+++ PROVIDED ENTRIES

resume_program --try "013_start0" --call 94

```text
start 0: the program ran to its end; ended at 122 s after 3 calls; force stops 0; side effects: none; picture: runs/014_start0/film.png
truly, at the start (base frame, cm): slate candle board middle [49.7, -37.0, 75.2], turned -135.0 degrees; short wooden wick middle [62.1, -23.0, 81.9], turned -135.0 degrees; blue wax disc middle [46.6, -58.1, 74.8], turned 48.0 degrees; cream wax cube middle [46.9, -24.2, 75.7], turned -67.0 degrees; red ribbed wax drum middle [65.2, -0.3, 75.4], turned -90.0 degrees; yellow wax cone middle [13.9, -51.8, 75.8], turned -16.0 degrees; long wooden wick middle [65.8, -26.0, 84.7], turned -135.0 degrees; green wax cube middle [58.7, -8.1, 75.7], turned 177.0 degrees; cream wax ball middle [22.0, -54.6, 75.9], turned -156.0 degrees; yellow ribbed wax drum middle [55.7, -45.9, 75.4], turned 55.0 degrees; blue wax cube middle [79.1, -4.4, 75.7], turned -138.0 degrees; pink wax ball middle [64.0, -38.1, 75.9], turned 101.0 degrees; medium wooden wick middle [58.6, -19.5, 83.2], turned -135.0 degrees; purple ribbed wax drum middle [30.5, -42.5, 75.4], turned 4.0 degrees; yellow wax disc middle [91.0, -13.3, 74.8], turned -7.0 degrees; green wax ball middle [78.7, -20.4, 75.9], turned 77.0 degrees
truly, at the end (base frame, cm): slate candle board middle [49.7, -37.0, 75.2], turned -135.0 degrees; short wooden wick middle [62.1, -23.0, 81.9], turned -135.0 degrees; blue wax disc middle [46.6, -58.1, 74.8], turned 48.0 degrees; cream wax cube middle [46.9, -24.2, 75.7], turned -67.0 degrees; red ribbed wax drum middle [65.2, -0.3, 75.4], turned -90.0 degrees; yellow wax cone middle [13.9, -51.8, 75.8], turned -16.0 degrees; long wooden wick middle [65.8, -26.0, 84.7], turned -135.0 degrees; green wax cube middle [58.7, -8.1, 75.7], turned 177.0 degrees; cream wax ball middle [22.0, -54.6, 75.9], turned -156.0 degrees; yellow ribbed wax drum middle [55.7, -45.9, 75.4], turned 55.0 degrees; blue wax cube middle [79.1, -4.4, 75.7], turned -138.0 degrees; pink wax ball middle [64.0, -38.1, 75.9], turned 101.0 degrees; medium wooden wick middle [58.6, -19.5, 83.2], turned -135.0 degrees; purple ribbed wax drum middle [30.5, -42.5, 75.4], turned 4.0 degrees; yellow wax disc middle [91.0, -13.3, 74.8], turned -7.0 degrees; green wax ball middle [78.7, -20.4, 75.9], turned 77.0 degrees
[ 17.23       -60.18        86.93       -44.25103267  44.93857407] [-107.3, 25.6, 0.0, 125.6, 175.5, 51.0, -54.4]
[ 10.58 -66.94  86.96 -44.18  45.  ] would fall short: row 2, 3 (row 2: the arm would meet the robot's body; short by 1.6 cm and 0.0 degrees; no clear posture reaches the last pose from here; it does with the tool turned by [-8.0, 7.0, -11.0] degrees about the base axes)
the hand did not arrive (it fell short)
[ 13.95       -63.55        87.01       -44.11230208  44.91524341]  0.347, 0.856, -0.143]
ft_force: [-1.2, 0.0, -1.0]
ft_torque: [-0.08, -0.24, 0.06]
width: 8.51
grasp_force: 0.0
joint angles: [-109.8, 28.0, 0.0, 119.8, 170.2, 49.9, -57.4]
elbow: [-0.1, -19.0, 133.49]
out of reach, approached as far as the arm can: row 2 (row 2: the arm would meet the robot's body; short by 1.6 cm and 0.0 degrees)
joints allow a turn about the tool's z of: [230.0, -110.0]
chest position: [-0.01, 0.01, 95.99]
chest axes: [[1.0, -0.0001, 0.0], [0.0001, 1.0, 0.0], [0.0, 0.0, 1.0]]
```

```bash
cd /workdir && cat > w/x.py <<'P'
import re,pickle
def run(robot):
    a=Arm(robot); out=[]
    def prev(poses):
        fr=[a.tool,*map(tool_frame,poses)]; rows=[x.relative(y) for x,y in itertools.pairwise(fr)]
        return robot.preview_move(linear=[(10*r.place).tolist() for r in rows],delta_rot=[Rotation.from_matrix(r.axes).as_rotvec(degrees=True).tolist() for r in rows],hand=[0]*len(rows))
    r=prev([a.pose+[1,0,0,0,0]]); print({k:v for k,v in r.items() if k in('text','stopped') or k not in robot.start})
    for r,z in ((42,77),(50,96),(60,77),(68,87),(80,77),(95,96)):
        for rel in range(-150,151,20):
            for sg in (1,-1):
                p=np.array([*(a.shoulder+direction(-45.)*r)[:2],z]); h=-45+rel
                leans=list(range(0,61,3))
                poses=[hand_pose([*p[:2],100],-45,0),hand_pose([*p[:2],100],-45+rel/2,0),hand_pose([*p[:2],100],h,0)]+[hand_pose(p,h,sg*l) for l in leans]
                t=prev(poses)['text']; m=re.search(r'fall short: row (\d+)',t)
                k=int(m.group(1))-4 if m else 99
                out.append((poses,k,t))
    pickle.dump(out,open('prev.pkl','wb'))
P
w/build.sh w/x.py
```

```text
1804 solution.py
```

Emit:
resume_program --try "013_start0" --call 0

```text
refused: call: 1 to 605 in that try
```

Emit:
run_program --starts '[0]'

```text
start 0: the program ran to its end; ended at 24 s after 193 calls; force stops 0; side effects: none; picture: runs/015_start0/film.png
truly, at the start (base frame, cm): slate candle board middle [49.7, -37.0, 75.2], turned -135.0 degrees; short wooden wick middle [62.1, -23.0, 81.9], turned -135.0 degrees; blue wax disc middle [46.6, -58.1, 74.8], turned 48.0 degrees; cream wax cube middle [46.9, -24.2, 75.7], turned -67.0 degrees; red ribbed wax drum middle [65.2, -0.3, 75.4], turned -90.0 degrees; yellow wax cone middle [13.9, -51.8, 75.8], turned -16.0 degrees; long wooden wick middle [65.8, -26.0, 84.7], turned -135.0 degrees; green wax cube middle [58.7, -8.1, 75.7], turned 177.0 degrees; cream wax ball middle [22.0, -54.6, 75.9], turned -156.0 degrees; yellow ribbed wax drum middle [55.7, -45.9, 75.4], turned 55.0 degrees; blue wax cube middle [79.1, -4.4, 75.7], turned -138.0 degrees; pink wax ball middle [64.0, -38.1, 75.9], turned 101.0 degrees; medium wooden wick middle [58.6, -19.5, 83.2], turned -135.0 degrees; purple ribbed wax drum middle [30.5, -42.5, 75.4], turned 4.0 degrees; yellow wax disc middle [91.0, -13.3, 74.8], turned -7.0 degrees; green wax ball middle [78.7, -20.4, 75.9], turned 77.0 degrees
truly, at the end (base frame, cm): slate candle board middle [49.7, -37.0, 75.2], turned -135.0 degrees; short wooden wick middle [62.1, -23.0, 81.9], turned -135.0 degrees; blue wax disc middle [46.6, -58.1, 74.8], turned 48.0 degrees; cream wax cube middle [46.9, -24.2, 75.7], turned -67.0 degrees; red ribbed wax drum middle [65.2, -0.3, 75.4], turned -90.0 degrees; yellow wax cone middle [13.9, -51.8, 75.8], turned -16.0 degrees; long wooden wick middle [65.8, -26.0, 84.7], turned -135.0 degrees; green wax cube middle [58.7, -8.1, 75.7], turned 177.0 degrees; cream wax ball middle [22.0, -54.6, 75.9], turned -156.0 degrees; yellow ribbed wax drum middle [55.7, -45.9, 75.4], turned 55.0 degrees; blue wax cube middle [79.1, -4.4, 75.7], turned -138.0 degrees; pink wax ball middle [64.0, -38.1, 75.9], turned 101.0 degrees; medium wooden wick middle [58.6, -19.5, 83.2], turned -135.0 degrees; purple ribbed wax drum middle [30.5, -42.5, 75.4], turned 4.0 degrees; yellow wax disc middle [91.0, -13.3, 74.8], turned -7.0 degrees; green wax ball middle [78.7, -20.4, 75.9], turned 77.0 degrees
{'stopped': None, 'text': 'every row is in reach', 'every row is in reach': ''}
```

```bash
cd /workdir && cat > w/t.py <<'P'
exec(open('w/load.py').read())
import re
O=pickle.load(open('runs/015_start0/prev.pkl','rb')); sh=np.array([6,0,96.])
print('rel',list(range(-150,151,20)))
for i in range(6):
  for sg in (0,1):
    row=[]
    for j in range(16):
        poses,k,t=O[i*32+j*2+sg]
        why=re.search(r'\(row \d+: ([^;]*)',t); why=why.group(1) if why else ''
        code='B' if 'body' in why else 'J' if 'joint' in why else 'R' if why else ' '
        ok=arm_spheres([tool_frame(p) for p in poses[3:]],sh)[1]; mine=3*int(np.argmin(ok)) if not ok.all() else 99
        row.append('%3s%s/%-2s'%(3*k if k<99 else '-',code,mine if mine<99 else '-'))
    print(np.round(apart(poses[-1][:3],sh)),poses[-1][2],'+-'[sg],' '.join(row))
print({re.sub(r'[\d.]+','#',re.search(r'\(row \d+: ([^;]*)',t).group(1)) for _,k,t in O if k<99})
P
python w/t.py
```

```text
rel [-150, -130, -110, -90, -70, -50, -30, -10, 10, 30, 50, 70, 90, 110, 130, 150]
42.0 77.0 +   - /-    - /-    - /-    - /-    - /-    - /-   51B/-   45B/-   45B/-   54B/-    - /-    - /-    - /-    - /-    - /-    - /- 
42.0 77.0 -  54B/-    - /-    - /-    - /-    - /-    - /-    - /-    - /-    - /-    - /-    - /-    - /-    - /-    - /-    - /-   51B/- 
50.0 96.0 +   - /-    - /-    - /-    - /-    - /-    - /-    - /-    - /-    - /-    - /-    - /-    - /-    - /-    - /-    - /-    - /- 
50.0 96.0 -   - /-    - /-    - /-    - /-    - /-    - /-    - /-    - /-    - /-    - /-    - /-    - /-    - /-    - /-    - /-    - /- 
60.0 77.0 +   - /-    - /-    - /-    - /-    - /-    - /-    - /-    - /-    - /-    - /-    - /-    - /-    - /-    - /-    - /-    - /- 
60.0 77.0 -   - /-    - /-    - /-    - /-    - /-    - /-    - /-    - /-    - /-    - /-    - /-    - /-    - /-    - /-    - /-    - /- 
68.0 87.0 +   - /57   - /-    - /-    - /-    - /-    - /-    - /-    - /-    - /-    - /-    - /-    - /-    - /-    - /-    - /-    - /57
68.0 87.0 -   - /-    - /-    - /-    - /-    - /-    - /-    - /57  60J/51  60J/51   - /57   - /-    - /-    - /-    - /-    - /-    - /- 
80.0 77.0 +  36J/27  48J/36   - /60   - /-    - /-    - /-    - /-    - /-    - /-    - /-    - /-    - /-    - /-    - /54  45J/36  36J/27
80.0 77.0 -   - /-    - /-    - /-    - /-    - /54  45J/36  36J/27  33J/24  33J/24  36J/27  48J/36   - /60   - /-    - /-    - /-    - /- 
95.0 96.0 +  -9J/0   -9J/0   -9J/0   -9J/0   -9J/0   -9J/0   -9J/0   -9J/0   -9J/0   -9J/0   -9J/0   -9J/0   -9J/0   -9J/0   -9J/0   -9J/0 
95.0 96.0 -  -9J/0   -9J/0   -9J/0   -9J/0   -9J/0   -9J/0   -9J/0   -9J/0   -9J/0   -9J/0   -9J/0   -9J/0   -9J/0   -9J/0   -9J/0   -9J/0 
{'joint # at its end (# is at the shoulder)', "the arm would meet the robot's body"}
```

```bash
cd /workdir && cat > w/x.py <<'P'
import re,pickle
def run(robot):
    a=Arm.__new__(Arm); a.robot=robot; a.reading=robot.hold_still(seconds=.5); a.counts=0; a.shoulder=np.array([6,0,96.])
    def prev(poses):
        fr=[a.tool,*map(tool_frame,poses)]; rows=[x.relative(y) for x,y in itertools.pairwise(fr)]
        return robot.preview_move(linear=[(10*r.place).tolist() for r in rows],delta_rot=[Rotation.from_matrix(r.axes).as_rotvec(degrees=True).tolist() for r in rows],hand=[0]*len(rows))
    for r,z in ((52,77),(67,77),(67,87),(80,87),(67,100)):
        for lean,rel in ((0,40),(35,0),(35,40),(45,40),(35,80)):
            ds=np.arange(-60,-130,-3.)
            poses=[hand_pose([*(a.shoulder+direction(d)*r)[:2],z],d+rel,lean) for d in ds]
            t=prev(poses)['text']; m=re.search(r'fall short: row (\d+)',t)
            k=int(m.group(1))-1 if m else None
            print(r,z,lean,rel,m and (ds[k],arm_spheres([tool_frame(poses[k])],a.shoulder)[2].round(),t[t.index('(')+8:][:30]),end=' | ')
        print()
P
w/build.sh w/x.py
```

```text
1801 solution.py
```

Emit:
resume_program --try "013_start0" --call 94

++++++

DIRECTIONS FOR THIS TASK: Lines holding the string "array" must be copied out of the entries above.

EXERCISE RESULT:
                p=np.array([*(a.shoulder+direction(-45.)*r)[:2],z]); h=-45+rel
O=pickle.load(open('runs/015_start0/prev.pkl','rb')); sh=np.array([6,0,96.])
    a=Arm.__new__(Arm); a.robot=robot; a.reading=robot.hold_still(seconds=.5); a.counts=0; a.shoulder=np.array([6,0,96.])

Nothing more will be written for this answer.